More importantly, each of these facilities has unique rules governing access to detainees. The arbitrary transfers make it difficult for relatives and members of the community to maintain communication with detainees and can impede detainees as they prepare their legal cases.

I addressed the Varick Street closing with Ms. Alina Das, Supervising Attorney of the Immigrant Rights Clinic at New York University School of Law. In an email exchange she noted, "As someone who has represented and worked alongside detainees at Varick and other jails, I have seen how detention and transfers wear people down, tear families apart, and make legal representation much more difficult, if not impossible, to sustain ... No one should remain in detention when he or she can be released."

This is particularly true when you consider that ICE does not accomplish its stated goals by closing the Varick Street facility.
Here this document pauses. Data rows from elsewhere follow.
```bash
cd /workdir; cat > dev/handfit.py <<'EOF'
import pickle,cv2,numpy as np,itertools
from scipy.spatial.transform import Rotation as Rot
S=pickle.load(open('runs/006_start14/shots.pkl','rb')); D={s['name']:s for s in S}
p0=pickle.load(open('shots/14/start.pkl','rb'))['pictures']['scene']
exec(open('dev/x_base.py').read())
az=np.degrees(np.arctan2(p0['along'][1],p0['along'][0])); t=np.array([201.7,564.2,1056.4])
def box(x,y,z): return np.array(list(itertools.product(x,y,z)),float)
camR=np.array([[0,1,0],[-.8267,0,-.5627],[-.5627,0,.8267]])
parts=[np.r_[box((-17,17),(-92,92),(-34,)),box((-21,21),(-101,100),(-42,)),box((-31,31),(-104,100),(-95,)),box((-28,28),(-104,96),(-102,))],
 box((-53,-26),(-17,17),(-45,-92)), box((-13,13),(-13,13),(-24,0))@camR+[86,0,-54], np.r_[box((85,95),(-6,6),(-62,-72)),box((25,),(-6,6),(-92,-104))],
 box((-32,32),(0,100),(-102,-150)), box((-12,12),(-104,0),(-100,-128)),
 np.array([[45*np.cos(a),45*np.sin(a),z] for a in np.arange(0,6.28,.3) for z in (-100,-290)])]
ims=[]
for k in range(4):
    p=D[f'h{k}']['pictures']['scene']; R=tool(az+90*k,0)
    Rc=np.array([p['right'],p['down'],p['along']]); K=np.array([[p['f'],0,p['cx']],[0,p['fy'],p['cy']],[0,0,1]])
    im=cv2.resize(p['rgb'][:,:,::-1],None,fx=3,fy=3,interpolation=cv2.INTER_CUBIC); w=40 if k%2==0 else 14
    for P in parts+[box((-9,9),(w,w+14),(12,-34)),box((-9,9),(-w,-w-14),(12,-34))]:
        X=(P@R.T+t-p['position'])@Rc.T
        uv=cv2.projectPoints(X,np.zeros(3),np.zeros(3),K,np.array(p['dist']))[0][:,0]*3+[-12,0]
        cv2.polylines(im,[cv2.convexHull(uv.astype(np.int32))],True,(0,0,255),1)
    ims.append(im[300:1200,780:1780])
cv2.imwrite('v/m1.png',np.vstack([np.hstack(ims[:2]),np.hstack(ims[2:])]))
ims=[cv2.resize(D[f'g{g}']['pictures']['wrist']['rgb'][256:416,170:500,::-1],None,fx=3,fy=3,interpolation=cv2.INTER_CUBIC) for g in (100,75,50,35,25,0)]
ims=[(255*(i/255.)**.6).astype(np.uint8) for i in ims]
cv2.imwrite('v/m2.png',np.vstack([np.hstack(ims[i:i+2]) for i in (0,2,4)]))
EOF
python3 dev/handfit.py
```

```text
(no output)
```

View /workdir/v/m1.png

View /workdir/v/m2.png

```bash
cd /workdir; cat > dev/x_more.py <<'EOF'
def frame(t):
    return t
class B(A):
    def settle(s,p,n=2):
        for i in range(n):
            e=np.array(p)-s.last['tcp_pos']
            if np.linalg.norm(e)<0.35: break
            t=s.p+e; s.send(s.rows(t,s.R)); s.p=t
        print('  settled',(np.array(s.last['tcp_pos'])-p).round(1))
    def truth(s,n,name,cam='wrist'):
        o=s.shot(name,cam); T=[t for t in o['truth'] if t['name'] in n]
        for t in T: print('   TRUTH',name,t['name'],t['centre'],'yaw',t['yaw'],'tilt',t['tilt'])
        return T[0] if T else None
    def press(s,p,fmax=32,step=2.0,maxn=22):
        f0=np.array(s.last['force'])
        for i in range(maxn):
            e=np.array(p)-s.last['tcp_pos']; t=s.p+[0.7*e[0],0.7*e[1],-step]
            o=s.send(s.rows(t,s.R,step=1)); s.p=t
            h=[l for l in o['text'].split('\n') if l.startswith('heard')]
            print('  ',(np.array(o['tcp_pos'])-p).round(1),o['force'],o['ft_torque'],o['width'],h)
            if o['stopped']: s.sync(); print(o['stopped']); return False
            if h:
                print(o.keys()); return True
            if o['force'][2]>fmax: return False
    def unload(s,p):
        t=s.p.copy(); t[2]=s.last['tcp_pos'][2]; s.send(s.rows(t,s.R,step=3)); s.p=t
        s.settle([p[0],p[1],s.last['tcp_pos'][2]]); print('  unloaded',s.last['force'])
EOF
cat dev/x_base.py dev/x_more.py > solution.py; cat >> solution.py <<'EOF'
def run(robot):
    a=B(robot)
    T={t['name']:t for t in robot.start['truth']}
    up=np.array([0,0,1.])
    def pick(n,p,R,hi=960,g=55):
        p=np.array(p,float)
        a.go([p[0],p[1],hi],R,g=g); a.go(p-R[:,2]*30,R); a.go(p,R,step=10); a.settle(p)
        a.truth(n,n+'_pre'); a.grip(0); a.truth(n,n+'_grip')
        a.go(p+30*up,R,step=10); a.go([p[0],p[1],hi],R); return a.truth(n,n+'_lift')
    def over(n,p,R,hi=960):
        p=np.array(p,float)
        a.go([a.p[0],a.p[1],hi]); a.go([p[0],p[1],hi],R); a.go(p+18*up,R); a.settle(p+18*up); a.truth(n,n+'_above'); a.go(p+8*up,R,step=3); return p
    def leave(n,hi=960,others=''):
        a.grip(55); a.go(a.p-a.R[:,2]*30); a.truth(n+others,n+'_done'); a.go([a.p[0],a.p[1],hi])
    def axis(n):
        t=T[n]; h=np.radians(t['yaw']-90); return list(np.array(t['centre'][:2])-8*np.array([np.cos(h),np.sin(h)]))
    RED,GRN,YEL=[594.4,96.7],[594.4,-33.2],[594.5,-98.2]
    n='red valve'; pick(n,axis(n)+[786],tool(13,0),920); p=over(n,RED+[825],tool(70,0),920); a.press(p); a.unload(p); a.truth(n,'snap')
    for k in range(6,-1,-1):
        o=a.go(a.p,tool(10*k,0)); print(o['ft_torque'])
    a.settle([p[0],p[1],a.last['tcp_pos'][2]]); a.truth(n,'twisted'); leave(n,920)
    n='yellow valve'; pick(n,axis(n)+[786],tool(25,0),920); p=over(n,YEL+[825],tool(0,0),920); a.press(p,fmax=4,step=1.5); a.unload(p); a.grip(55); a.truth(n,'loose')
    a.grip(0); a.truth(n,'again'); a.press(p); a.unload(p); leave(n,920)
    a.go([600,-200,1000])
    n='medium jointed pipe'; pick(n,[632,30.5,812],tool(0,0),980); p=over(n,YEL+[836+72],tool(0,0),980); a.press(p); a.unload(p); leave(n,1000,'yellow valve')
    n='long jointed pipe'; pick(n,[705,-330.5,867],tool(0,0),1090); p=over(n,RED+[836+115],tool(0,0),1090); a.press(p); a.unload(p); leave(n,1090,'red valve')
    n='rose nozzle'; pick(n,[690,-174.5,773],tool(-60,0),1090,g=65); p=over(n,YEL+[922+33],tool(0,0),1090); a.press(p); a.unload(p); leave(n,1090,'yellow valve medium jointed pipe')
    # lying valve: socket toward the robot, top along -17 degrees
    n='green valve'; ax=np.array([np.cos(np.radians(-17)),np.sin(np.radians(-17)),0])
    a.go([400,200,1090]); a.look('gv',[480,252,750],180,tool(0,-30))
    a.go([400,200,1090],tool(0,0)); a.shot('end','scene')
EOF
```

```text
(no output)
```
One of the transfer sites, Hudson, does not allow all detainees access to the available sheltered exercise space. Second, according to Detention Watch Network, the cost of ICE custody operations for 2009 totals $1.7 billion. Closing Varick Street will amount to a cost savings of less than 1%. Detention at Hudson, Essex, and Monmouth costs $100 per day/detainee. On the other hand, alternatives to detention cost as little as $12 per day.

Given the prevailing mood in Washington around budget cuts and spending, now is a good time for the Obama administration to trim spending, starting with detention costs.